スタブは 1.1 なので、画数の多い日本語でもそんなに違和感がない。署名やサインはカッコイイ気がする。とすると、ブルーブラックのスタブが必要か。小さい文字をメモにとるのは苦手だ(小さい文字が書きやすいスタブには出会ったことがない)。図やチャートには良いんじゃないか。
価格を考えるとかなりパフォーマンスがよい
円安で価格改定もあり、販売価格は1万円を切っていたが、1万円オーバーな価格になってしまったが、プラスチックボディの LAMY Safari だと 2本買える価格だが、満足度が高い。書き味やメンテナンス性を考えるとパフォーマンスはかなり良いのではないか。しっかり閉まるキャップ機構でインクの持ちもいいだろうから、何色か揃えるのもいいだろう。「思ってたよりイイぞ」「最初の万年筆にもグッド」という感想です。
SAILOR STORIA Green
ブルーブラック・インクは古典だの顔料だの、発色、裏抜けなどかなり研究したんだけど、グリーンはまだ自分好みが分からない。インクには沼があるから近寄らないようにしている(笑)。

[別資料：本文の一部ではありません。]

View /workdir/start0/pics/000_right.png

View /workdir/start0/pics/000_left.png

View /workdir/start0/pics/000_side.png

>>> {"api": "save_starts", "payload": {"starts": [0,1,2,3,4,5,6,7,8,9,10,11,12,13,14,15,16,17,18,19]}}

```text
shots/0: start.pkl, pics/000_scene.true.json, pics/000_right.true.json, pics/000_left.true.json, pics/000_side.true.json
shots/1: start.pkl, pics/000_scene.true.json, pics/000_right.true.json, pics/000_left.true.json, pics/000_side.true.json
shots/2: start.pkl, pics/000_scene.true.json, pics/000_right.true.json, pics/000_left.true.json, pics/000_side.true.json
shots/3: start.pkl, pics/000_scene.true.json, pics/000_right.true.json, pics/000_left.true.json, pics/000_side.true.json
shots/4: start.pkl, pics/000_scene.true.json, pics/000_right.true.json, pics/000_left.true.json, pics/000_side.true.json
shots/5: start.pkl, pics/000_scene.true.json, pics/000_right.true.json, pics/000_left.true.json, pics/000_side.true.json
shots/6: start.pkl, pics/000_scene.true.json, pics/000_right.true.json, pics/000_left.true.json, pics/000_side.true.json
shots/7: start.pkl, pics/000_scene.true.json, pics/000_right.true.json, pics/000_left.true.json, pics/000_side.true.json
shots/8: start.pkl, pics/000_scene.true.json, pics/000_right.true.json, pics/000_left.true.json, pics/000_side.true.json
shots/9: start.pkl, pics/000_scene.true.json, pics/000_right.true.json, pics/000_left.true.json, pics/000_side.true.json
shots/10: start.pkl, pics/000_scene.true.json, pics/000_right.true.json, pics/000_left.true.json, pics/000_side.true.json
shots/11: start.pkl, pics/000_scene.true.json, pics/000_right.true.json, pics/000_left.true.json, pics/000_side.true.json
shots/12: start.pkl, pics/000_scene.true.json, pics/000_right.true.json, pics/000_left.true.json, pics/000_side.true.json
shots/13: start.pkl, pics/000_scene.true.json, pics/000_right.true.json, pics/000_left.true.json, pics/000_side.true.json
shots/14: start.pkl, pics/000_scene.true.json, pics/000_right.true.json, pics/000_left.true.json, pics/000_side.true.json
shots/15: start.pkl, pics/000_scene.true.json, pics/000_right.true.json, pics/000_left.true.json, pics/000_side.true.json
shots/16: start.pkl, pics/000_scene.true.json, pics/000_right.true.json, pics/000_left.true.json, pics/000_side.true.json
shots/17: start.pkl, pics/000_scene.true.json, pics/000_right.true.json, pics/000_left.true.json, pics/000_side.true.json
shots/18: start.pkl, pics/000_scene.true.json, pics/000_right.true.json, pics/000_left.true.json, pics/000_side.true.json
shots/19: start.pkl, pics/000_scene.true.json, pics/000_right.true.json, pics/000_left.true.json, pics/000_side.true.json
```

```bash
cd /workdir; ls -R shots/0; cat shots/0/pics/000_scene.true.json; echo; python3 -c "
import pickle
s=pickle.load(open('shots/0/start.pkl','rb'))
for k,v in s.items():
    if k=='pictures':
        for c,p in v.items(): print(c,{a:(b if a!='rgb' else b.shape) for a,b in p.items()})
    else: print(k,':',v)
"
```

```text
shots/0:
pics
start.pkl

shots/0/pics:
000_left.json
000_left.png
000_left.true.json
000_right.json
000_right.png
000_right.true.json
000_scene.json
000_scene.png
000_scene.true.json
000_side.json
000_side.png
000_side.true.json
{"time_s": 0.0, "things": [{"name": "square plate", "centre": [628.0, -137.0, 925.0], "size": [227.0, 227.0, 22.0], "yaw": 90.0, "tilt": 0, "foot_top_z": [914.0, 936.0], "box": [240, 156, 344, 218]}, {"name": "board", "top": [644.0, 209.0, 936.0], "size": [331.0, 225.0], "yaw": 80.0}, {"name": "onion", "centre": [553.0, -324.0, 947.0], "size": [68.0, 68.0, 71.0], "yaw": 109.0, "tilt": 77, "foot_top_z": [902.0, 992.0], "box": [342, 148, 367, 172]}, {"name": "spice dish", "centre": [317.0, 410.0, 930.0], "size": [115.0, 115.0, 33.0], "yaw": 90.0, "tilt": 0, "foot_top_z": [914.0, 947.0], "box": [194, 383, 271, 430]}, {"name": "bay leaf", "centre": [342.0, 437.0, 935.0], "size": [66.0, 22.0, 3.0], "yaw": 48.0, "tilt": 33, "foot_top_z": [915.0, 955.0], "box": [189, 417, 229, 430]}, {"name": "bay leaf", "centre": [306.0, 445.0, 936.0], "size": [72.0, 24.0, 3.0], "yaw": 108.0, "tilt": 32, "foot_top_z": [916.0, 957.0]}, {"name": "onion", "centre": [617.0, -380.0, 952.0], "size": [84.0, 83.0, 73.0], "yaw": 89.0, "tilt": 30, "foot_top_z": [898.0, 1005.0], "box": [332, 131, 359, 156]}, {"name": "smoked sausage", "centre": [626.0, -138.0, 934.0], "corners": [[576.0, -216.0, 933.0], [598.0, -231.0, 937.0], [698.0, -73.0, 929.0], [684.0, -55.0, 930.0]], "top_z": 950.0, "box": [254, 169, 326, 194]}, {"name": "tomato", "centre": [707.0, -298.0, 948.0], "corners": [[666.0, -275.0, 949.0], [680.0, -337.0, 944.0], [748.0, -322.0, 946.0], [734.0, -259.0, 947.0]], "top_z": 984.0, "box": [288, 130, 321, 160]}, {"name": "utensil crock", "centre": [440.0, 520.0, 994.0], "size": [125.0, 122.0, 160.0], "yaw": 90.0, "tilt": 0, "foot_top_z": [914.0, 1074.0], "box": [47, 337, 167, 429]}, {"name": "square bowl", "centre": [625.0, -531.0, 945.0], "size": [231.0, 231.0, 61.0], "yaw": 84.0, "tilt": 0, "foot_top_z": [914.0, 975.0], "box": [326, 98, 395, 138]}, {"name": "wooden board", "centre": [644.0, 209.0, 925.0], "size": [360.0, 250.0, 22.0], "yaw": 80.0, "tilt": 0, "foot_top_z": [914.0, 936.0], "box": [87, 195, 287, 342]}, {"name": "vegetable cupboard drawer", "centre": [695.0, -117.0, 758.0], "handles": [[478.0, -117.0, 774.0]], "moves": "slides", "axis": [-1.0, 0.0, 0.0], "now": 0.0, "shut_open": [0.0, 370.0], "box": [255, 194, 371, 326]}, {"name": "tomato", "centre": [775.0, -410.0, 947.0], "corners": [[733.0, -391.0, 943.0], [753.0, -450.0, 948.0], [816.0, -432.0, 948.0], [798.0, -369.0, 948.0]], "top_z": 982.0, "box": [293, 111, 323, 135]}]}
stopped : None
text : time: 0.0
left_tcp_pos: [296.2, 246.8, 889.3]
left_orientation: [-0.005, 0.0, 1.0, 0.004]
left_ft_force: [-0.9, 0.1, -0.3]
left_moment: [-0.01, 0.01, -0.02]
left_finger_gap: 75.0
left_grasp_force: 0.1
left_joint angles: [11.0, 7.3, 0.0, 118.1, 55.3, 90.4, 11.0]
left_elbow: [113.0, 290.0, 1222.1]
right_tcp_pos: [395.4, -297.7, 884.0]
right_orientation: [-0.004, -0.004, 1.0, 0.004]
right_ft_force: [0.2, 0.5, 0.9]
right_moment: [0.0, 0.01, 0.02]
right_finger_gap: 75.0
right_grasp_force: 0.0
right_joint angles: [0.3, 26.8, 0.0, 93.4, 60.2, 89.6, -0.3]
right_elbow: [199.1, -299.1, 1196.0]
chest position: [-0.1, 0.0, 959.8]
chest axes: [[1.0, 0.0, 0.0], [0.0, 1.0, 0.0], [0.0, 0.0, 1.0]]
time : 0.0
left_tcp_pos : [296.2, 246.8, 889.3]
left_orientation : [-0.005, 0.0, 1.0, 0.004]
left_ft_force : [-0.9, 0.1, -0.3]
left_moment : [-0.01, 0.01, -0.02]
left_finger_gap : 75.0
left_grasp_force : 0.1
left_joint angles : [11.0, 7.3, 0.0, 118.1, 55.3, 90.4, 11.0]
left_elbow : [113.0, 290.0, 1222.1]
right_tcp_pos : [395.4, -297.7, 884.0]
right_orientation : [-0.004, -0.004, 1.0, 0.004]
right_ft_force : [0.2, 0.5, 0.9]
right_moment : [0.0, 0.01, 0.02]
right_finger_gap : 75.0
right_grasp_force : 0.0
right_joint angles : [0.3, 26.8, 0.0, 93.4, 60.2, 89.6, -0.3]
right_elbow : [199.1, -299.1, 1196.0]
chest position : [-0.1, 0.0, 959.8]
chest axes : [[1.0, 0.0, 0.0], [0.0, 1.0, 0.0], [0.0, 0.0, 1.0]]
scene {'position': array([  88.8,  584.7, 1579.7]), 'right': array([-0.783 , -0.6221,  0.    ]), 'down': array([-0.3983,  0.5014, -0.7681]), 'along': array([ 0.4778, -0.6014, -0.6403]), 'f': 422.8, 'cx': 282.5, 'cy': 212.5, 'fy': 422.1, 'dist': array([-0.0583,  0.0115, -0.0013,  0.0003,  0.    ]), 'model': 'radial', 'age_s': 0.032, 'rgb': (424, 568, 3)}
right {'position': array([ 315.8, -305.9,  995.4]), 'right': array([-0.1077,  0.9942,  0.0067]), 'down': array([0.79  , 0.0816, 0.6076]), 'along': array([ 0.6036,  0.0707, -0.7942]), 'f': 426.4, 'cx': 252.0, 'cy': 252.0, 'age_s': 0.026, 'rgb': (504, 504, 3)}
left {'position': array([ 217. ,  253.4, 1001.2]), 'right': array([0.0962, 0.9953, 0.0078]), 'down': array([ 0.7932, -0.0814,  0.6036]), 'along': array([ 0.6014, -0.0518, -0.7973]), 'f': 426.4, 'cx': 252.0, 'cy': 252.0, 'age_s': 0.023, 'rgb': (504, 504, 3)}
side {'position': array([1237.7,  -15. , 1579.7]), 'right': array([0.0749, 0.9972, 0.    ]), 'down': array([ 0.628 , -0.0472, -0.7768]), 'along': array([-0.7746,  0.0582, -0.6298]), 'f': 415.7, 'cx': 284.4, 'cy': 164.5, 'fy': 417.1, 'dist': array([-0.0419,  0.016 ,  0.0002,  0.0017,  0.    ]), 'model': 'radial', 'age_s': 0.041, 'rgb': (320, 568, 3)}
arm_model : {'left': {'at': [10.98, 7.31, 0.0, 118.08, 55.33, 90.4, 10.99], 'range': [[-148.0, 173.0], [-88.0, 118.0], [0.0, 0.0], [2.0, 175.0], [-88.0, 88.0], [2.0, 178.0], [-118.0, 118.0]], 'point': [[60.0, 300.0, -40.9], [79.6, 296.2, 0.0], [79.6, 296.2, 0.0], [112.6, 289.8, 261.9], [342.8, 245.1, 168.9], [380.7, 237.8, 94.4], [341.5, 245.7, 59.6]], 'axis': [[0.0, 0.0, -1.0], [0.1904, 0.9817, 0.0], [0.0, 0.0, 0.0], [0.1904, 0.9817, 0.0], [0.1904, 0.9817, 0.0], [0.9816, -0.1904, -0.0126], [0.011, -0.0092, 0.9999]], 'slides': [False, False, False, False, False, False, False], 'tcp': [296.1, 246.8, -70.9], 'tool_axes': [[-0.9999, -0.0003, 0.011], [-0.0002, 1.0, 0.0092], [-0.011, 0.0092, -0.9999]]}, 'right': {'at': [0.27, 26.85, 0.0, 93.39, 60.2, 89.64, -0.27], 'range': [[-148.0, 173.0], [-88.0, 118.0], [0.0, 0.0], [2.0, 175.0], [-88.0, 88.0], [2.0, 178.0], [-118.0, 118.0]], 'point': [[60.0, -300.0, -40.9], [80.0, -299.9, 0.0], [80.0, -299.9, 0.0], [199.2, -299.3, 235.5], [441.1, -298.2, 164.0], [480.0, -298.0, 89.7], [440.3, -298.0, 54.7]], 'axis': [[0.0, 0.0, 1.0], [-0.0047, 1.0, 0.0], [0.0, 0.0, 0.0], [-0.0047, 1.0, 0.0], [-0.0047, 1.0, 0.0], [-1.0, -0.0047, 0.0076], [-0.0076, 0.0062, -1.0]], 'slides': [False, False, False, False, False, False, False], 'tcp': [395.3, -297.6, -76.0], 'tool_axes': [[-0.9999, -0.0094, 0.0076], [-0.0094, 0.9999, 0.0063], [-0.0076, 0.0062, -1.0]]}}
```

発色のよいグリーンというより、グリーンブラック調がいい。青墨(せいぼく)の超微粒子顔料インクは薄い紙でも裏写りしにくい顔料インクながら、インク詰まりもなく使いやすい。なので、同じく超微粒子顔料インクのストーリアシリーズからチョイスした。セーラーさん、お世話になっております。
グリーンがほぼ黒だと、TWSBI のボディに入れた時にカラフルでない。STORIA のグリーンは、ちょうどいいバランス。
発色は明るめ。「基本はブルー・ブラックで、図やチャート、強調メモにグリーンを」と思っているので、なかなかイイ感じ。書いた感じ濃淡のバラつきも少ない。
乾きも速いので、しっかりインクが出る万年筆がいい。インクは乾いても色合いはそんなに変わらない。ファーストチョイスにしては上出来だ。さすがはセーラーさん。安定感がハンパない。
最初の万年筆にオススメ
万年筆は書いていて楽しい。インクもカートリッジ方式ではなく、いちいちインクボトルから充填するのも良いものだ。ライフスタイルや職業・業種にもよるけど、現代人の書く頻度は減少傾向なんだろう。だから、書く・描く体験は大切にしたい。書いていることを実感すると頭の中も整理しやすい。
TWSBI は最初の万年筆に最適だと思う。カラフルな LAMY が好きだけど、TWSBI も同じノリで楽しめそうだ。オススメする。